What does Zuckerman mean by “a Jew who makes no apologies for his Jewishness”? Which Jews make such apologies? Was it literary critic Alfred Kazin, who lived until 1997 and wrote a series of famous memoirs of what it was like to be the son of Jewish immigrants? Was it one of the many protagonists in the novels of Philip Roth, who died in 2018 and who brought to life dozens of characters who make no apologies for their Jewishness but see it as only one part of the wider world? Was it Andrew Goodman and Michael Schwerner, who were killed in 1964 when they participated in the drive to register African American voters in Mississippi? Today, in 2026, growing numbers of young Jews affirm their Jewish heritage by denouncing the genocide in Gaza.

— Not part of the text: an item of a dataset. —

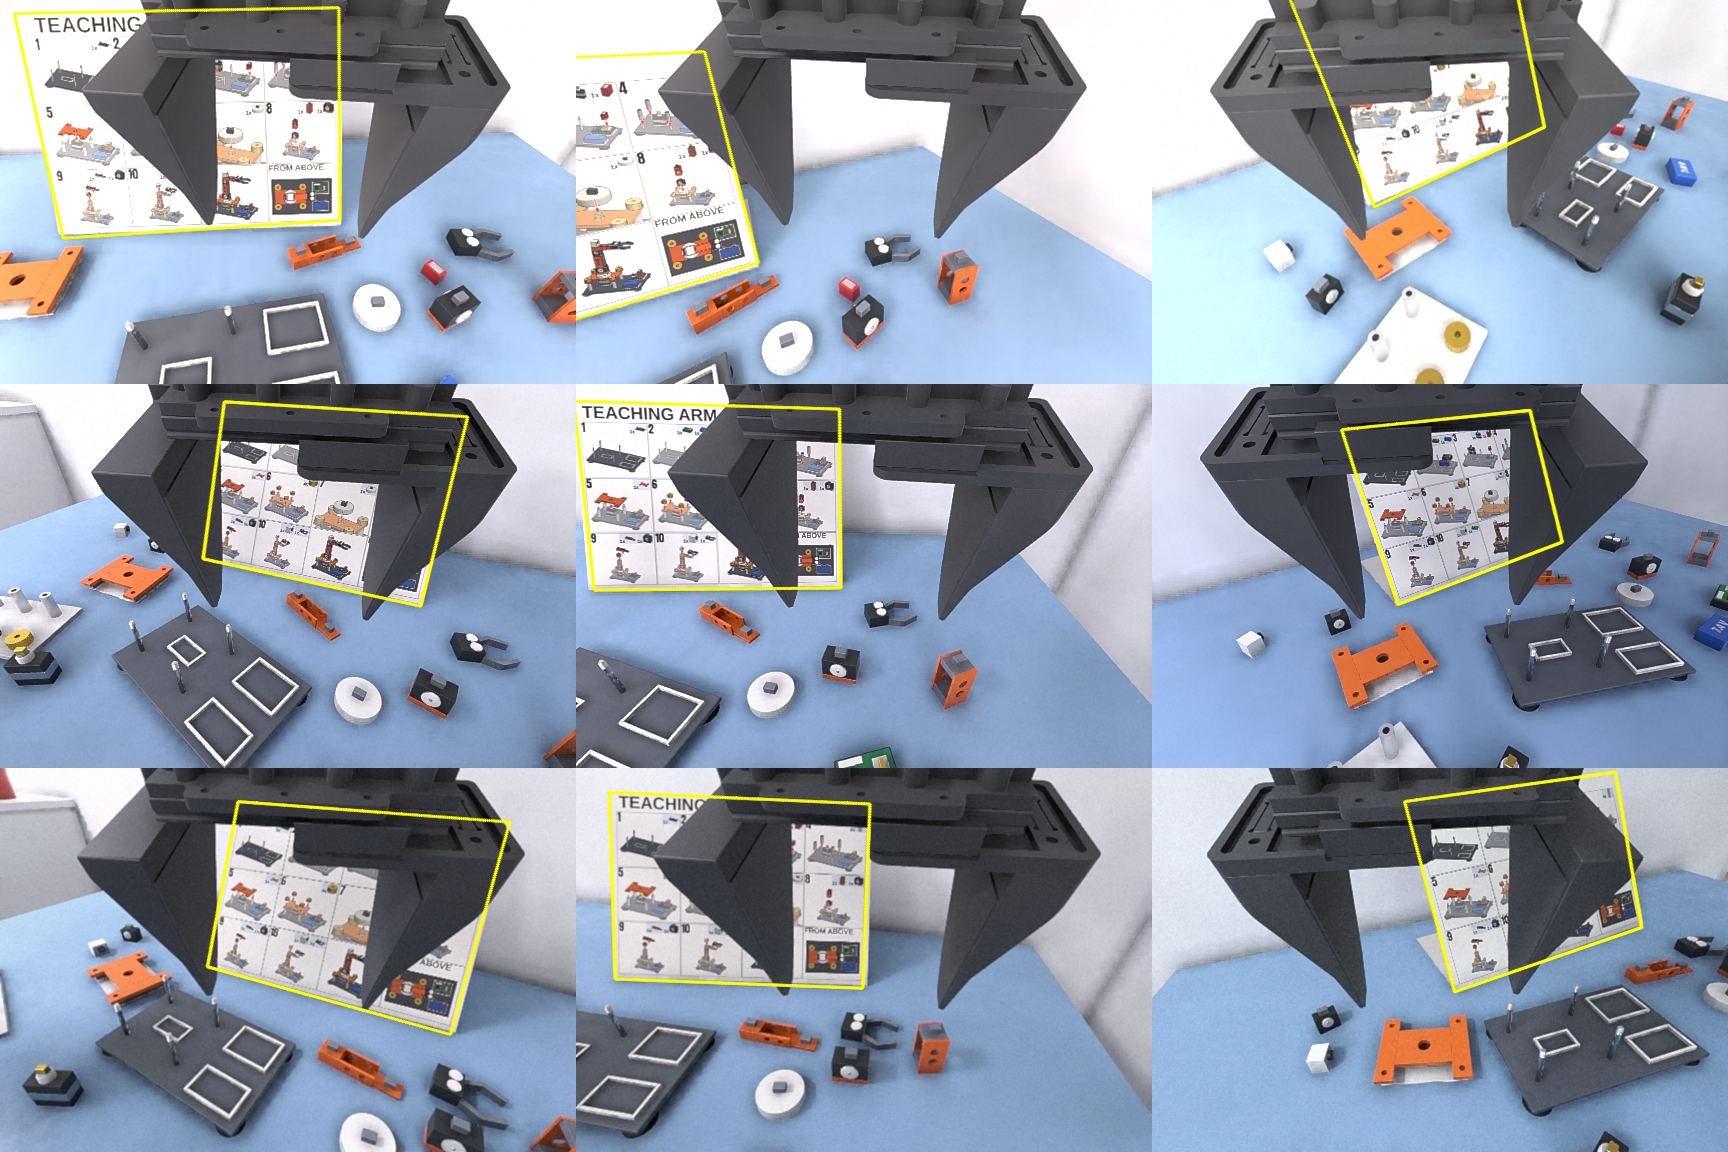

Zuckerman’s article is perhaps the most blatant of a number of signs leaving the impression that Marty Supreme, at least for some of its supporters, is seen almost as an answer in Hollywood to last year’s Academy Award to No Other Land, dealing with the oppression of the Palestinian people in the Occupied West Bank, and the first time that a Palestinian film had been so honored.